What possible objection could there be to such transparency requirements? Mr. Clegg agrees that privacy is certainly an issue, and it would be important to exclude the names of specific students, but that is easily done. And it is true that, if it is revealed that racial preferences are being used, the “beneficiaries” will be stigmatized. But Mr. Clegg believes that that is already the case; people often stigmatize African-American or Latino students simply because, in the absence of hard data otherwise, they assume that those students have been admitted through racial preferences. If colleges aren’t using race, or are using it very little, in their admissions decisions, it would be better to document it than to let people assume the worst.

As for the claim that a college’s use of race is neither the public’s nor the government’s business — well, yes it is. Public institutions, and private institutions that accept federal money, have since the civil-rights era been required to heed our national consensus that racial discrimination is wrong. The real objection to transparency, Mr. Clegg believes, can be only that it might result in more attacks on racial preferences. That is probably true, since they are so unpopular among so many people. But how legitimate can a policy be if it has to be kept secret?

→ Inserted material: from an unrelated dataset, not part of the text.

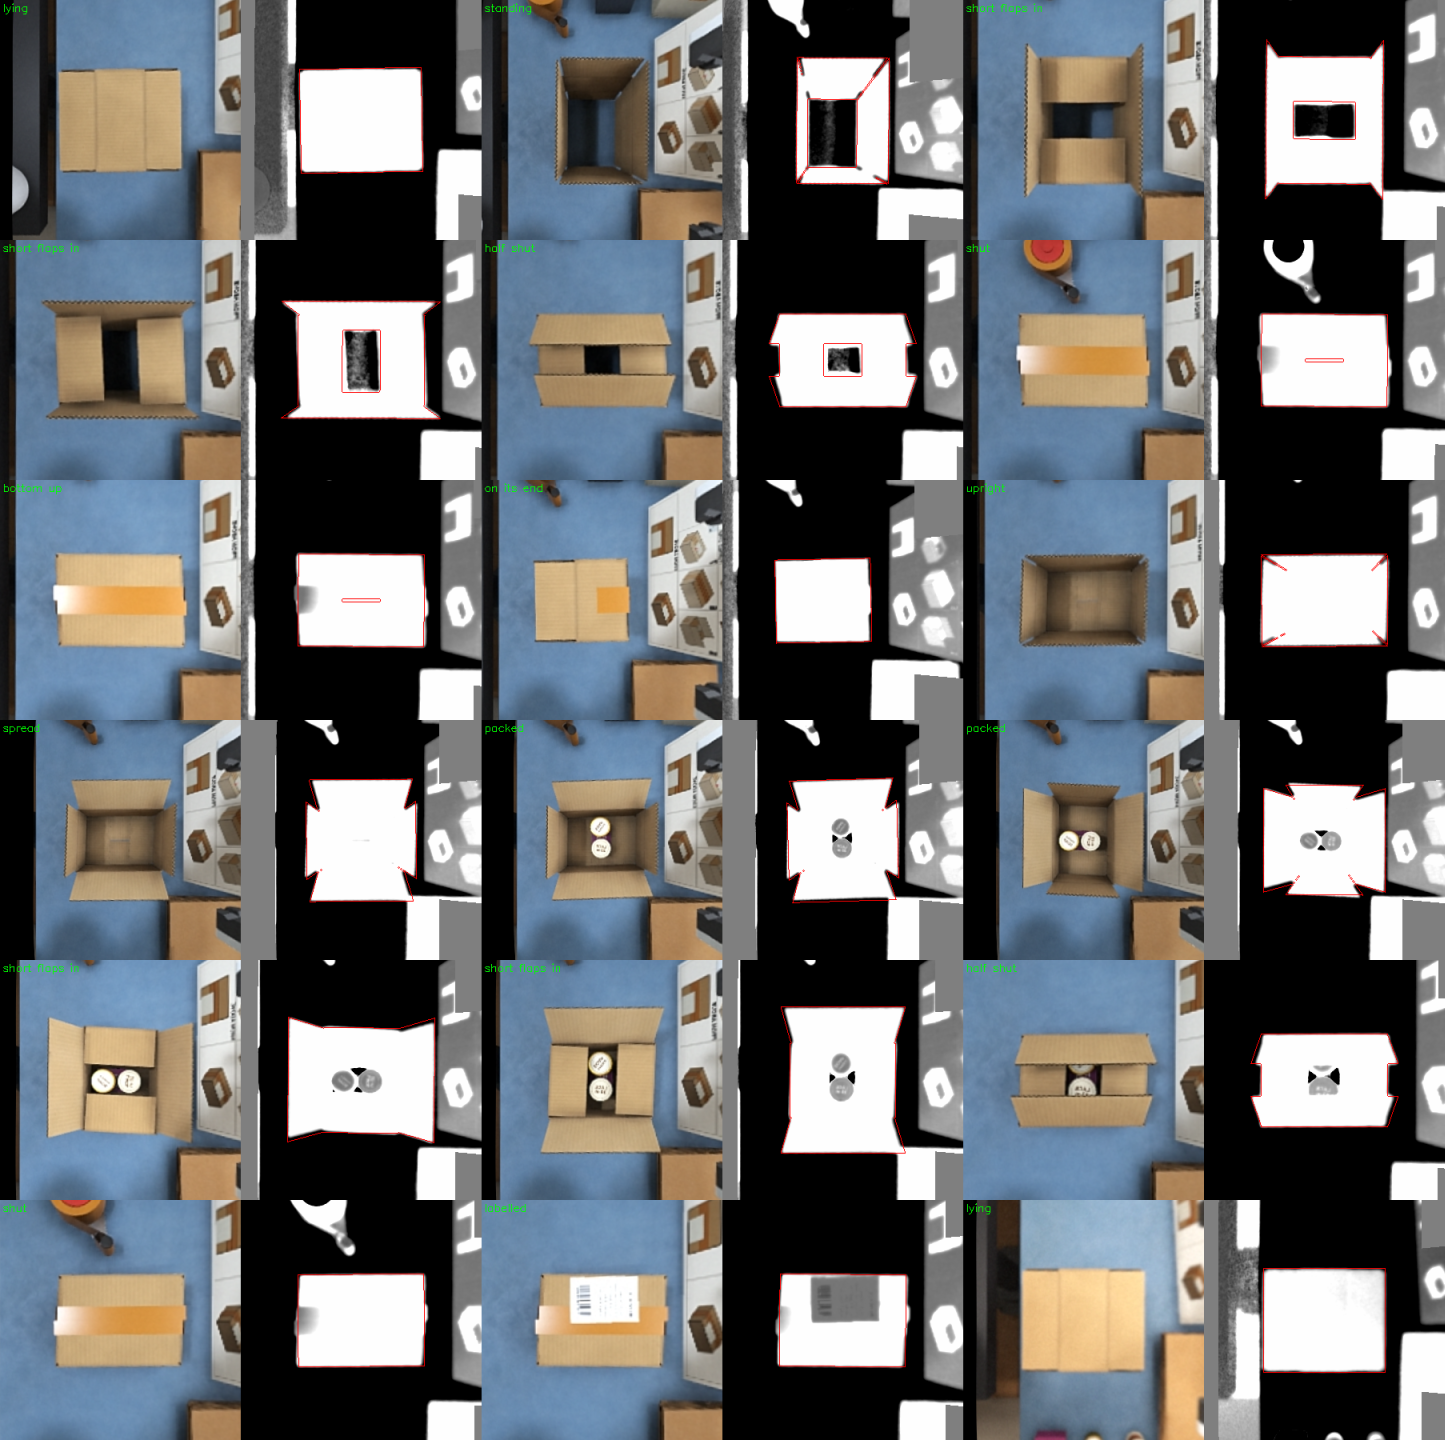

Although we differ about to whom the admissions processes should be made more transparent, we agree that what some colleges are doing is seriously problematic. Colleges cannot do whatever they want and plead autonomy when the lawyers arrive at the front door — as, indeed, the Supreme Court implicitly held by striking down one of the two policies at the University of Michigan. Academic freedom is a sacred concept, but, like most good things in life, it must be cherished and celebrated properly. Otherwise the case for its demise will become too strong. And as powerful a positive force as some believe affirmative action to be, the loss of academic autonomy for our nation’s colleges would be a terrible price to pay for it.

Roger Clegg is general counsel of the Center for Equal Opportunity, in Sterling, Va. Neal Katyal is a professor of law at the Georgetown University Law Center.